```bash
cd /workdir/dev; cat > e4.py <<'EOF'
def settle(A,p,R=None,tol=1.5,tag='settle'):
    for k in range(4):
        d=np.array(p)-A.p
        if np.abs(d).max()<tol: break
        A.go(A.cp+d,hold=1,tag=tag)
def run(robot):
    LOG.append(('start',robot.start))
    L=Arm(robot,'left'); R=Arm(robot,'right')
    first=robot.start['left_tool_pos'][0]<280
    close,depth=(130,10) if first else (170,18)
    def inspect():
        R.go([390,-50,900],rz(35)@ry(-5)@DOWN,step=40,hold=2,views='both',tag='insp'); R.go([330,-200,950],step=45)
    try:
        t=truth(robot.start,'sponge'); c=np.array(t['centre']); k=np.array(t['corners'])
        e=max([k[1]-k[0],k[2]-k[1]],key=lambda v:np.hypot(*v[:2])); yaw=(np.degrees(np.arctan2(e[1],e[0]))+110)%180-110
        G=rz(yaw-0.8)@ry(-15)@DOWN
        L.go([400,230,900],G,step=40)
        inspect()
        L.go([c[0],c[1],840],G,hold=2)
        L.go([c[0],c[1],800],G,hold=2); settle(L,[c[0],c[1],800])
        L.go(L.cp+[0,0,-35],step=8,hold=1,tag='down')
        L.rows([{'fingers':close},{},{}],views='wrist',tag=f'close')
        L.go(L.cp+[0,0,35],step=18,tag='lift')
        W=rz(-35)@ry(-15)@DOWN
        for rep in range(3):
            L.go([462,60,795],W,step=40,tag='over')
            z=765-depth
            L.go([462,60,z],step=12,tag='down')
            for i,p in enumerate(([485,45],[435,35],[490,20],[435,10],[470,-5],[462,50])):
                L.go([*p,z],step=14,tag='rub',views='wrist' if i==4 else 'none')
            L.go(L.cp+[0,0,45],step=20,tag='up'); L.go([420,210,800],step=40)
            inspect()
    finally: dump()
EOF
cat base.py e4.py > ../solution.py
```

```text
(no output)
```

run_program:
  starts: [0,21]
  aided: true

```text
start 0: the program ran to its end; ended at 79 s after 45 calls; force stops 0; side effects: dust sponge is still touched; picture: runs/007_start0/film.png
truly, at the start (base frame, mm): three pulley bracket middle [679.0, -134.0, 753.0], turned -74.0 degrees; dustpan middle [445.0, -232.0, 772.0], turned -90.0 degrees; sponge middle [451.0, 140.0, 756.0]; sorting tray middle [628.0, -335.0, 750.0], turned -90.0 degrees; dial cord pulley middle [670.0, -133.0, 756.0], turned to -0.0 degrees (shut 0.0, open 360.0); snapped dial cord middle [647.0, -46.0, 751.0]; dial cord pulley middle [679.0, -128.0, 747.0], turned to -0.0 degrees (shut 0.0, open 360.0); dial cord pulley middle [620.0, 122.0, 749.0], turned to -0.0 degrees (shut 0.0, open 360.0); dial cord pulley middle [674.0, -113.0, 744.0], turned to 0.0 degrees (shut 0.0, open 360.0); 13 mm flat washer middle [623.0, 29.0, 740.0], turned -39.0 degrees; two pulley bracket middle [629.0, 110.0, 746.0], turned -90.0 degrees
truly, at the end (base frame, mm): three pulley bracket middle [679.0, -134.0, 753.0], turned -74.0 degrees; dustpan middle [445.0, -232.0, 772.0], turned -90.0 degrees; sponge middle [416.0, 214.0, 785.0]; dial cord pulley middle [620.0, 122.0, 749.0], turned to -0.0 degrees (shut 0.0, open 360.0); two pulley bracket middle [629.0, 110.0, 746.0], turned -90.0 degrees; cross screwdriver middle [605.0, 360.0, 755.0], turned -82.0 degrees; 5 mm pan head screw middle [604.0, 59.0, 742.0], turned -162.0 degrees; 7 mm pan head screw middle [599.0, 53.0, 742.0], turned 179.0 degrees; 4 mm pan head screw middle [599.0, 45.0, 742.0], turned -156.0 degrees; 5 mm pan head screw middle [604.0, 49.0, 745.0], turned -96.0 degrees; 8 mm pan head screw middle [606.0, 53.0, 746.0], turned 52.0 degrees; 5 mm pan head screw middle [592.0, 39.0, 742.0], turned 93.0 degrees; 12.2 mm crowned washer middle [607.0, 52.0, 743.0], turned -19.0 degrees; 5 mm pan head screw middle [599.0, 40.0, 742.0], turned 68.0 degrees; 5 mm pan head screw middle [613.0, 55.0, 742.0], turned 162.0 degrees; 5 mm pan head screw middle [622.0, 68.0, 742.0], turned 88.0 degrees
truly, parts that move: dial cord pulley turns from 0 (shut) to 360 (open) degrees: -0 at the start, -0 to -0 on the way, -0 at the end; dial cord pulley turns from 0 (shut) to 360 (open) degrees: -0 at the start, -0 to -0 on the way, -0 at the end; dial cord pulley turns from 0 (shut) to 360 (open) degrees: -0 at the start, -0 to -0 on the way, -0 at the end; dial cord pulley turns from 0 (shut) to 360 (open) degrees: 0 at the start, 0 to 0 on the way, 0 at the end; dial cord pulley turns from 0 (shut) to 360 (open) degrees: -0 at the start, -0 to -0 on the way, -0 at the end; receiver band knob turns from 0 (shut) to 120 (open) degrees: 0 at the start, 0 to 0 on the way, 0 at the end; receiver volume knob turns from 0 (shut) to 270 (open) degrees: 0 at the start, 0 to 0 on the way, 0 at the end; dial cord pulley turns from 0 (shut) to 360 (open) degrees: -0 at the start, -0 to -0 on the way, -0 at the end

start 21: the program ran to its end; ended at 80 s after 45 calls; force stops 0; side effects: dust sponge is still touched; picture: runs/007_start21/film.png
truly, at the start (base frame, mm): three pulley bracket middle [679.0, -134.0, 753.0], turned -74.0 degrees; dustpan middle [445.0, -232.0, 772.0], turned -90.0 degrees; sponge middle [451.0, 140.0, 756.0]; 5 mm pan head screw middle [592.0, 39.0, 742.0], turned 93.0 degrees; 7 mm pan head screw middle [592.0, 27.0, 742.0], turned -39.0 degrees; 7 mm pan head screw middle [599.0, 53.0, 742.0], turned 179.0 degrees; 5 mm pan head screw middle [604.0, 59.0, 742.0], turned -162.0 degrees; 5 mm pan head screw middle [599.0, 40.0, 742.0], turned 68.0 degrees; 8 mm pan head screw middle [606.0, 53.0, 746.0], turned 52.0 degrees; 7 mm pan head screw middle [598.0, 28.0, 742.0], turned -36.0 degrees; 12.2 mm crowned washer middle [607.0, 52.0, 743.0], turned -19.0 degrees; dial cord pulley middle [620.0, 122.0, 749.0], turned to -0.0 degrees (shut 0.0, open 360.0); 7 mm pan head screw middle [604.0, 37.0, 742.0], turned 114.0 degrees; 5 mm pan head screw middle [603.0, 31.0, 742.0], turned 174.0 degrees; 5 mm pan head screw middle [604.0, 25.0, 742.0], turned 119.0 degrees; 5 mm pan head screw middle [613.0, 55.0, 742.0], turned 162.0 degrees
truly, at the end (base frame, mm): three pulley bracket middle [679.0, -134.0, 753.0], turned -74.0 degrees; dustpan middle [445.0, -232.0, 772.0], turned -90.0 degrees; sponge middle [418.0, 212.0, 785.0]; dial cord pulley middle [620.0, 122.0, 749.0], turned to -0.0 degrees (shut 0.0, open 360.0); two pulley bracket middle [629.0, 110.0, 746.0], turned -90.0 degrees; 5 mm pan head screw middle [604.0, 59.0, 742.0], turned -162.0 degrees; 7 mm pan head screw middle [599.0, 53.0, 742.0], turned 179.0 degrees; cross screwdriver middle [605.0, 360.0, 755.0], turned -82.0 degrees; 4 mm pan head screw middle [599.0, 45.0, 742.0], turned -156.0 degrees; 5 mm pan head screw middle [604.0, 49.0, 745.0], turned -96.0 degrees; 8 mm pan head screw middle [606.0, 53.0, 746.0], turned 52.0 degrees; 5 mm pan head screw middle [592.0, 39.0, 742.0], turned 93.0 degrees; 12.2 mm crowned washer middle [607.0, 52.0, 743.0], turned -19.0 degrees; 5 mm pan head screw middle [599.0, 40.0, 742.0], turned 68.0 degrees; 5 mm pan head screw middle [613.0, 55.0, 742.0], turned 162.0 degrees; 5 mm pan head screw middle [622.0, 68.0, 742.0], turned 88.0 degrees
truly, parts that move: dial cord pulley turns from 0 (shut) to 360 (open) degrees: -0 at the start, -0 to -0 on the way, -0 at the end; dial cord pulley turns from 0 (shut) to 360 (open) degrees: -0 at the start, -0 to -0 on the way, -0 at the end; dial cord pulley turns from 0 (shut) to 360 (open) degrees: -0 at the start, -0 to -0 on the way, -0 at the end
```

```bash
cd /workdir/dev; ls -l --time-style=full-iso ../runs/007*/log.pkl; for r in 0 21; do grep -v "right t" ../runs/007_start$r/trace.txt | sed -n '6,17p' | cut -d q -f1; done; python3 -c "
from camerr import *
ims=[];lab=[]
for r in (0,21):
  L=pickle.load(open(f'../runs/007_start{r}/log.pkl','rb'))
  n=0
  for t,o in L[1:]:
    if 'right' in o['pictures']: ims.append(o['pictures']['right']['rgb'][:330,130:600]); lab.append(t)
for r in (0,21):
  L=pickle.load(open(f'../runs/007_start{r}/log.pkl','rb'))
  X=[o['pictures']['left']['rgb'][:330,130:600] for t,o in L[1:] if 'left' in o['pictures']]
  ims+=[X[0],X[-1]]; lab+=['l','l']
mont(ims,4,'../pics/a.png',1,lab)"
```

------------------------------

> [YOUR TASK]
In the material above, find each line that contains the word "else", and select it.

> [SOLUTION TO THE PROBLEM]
    close,depth=(130,10) if first else (170,18)
                L.go([*p,z],step=14,tag='rub',views='wrist' if i==4 else 'none')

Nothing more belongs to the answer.